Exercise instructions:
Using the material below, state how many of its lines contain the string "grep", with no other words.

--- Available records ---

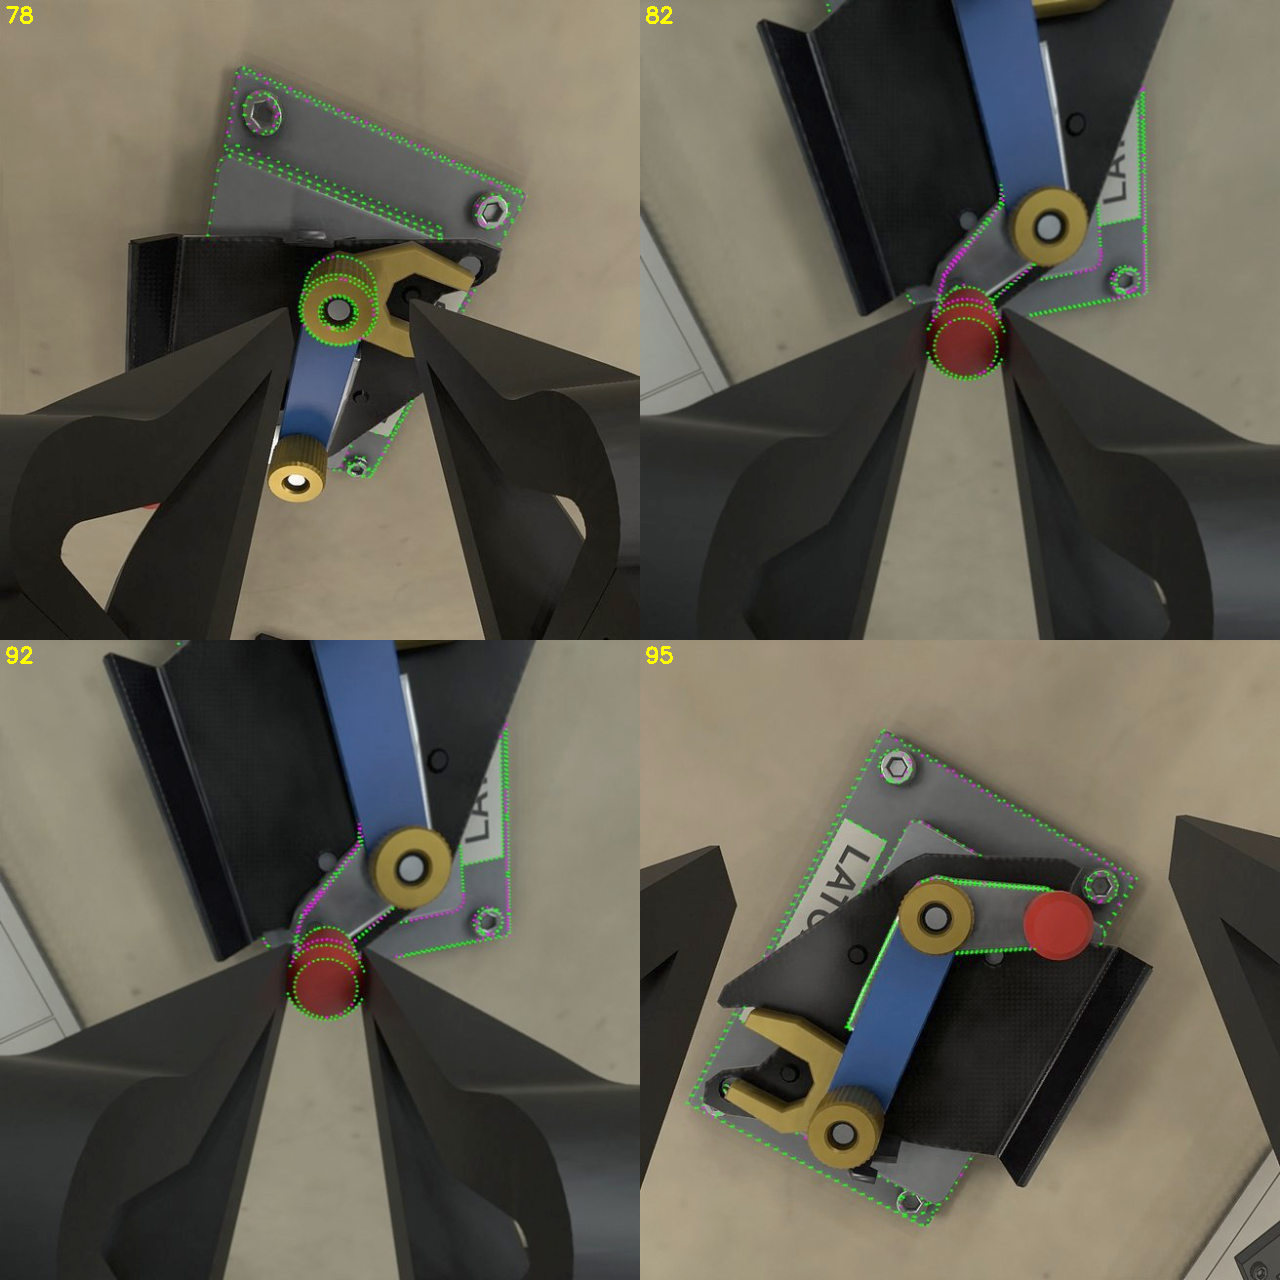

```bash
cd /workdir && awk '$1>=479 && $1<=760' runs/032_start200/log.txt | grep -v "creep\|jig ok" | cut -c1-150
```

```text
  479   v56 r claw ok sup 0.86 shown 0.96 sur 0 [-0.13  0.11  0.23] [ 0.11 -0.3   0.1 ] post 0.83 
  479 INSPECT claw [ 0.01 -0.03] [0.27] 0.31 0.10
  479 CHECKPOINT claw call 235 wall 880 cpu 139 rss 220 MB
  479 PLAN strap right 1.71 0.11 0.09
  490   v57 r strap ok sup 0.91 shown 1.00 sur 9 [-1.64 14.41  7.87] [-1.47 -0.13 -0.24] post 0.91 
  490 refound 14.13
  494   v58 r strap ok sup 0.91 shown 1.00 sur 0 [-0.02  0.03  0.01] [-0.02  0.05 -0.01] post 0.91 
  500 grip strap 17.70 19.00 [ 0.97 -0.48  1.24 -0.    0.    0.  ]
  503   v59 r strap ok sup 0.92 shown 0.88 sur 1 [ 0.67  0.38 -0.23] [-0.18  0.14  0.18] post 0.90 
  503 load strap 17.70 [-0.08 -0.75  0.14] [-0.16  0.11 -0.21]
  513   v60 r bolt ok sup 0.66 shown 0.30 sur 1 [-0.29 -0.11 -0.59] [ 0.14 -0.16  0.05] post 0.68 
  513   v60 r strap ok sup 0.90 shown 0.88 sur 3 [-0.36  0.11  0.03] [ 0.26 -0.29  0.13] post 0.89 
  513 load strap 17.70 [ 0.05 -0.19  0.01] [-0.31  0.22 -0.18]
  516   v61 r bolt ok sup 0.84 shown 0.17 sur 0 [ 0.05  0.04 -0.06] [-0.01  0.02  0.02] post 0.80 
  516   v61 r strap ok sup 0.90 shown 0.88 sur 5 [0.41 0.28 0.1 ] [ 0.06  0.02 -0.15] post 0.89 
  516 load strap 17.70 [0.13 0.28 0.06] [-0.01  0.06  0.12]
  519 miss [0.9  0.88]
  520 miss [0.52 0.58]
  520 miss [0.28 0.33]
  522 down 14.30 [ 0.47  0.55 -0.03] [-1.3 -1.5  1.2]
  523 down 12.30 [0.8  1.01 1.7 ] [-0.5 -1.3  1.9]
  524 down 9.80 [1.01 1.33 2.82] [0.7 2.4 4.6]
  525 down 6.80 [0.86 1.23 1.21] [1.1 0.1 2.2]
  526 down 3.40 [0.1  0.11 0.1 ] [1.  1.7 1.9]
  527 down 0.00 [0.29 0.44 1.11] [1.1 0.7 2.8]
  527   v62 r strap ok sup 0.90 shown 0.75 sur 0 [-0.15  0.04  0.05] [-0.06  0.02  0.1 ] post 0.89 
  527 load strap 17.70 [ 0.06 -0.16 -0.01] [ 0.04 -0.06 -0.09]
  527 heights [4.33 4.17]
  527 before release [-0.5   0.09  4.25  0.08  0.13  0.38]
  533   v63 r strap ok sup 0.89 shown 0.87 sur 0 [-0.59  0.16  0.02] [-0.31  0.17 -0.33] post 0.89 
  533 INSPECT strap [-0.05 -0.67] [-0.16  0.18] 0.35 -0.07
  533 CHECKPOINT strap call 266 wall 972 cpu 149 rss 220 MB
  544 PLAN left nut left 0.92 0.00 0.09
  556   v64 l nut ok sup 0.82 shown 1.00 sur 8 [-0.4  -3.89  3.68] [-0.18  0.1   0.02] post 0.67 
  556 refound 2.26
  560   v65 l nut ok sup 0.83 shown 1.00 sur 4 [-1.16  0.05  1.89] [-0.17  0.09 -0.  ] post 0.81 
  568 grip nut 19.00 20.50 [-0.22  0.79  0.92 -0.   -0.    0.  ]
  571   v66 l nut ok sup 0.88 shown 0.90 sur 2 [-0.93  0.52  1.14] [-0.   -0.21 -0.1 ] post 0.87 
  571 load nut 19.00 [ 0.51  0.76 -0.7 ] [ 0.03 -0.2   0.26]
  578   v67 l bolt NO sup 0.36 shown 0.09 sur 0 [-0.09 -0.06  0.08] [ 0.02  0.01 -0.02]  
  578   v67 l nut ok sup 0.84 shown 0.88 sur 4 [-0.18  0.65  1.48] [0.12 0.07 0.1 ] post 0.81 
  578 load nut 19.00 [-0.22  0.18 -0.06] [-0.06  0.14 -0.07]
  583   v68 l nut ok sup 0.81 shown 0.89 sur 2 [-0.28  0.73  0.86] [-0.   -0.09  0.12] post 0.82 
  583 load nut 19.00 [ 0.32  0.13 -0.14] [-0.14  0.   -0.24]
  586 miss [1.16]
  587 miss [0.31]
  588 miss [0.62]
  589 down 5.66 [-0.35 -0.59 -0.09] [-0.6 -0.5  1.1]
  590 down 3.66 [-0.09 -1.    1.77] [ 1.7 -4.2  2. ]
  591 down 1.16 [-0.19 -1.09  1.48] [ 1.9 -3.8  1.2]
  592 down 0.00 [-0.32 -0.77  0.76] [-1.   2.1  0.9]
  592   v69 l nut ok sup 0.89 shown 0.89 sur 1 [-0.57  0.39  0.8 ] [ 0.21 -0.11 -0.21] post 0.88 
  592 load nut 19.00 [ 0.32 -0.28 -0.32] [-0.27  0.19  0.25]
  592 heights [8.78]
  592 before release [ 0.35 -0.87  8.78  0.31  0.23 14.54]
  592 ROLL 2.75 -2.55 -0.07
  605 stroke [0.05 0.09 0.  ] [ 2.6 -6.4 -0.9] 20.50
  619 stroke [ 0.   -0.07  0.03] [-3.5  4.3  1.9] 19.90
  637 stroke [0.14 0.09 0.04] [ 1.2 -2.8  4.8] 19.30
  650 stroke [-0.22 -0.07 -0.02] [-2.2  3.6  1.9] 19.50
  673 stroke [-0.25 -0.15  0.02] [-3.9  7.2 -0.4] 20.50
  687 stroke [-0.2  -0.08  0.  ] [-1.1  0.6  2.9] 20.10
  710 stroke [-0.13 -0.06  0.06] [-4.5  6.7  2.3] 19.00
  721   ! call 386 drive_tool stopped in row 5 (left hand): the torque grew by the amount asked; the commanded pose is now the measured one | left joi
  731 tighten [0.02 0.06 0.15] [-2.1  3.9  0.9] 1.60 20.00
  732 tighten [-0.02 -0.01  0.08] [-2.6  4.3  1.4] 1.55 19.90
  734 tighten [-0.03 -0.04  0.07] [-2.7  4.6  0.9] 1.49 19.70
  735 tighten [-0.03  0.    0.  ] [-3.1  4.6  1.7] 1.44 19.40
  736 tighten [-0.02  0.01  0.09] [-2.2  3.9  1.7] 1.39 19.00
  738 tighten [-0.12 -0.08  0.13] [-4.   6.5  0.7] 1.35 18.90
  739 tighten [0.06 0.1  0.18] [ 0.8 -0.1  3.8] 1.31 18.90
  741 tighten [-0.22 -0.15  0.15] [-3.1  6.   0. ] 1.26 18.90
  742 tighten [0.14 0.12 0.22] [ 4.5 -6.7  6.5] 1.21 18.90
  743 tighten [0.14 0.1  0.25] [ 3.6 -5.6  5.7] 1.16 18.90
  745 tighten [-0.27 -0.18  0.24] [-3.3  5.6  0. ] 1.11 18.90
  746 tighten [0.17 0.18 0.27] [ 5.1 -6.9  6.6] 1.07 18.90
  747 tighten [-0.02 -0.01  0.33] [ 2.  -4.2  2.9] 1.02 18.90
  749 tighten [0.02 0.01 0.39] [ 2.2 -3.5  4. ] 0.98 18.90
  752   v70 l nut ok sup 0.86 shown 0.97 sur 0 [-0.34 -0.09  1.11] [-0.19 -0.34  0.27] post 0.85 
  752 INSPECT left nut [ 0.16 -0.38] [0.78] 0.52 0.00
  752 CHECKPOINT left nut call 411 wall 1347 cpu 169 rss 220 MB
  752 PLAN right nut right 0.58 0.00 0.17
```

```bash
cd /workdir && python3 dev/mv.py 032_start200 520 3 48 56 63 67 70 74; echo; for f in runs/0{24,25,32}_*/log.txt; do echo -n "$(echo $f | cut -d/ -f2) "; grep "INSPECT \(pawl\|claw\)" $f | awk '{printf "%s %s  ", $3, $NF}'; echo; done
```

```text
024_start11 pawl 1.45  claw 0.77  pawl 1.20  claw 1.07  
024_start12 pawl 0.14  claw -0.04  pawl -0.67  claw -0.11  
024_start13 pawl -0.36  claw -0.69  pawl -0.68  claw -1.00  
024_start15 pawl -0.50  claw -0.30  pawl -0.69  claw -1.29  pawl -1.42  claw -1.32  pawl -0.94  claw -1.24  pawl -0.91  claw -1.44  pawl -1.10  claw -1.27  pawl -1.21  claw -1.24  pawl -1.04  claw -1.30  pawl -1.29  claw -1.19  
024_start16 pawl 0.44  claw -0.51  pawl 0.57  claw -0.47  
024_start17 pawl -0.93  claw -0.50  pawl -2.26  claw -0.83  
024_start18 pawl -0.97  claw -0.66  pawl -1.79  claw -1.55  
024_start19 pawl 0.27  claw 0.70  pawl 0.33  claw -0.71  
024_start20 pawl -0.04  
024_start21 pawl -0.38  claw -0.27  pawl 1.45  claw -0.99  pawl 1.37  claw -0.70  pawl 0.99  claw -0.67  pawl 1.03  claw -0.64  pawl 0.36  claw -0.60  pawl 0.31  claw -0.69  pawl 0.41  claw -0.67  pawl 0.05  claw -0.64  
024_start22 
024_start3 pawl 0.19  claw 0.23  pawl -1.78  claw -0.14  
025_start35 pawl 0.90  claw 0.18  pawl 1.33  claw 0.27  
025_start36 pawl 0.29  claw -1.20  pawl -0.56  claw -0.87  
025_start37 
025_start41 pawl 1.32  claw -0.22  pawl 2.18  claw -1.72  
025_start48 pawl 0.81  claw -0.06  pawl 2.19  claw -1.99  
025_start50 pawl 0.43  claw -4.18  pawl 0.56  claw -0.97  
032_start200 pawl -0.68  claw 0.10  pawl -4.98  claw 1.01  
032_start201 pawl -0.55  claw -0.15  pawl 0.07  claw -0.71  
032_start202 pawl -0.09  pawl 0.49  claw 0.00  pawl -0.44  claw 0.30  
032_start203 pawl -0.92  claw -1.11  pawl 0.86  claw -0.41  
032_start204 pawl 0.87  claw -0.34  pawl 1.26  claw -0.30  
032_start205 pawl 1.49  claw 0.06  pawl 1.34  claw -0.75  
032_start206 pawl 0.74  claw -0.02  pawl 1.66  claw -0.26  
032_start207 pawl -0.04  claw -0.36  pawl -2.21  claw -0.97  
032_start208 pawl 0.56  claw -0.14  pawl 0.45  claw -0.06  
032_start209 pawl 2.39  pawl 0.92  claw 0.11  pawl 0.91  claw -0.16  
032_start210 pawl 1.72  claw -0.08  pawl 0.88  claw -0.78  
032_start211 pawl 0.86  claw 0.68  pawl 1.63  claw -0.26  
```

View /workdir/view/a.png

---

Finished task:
2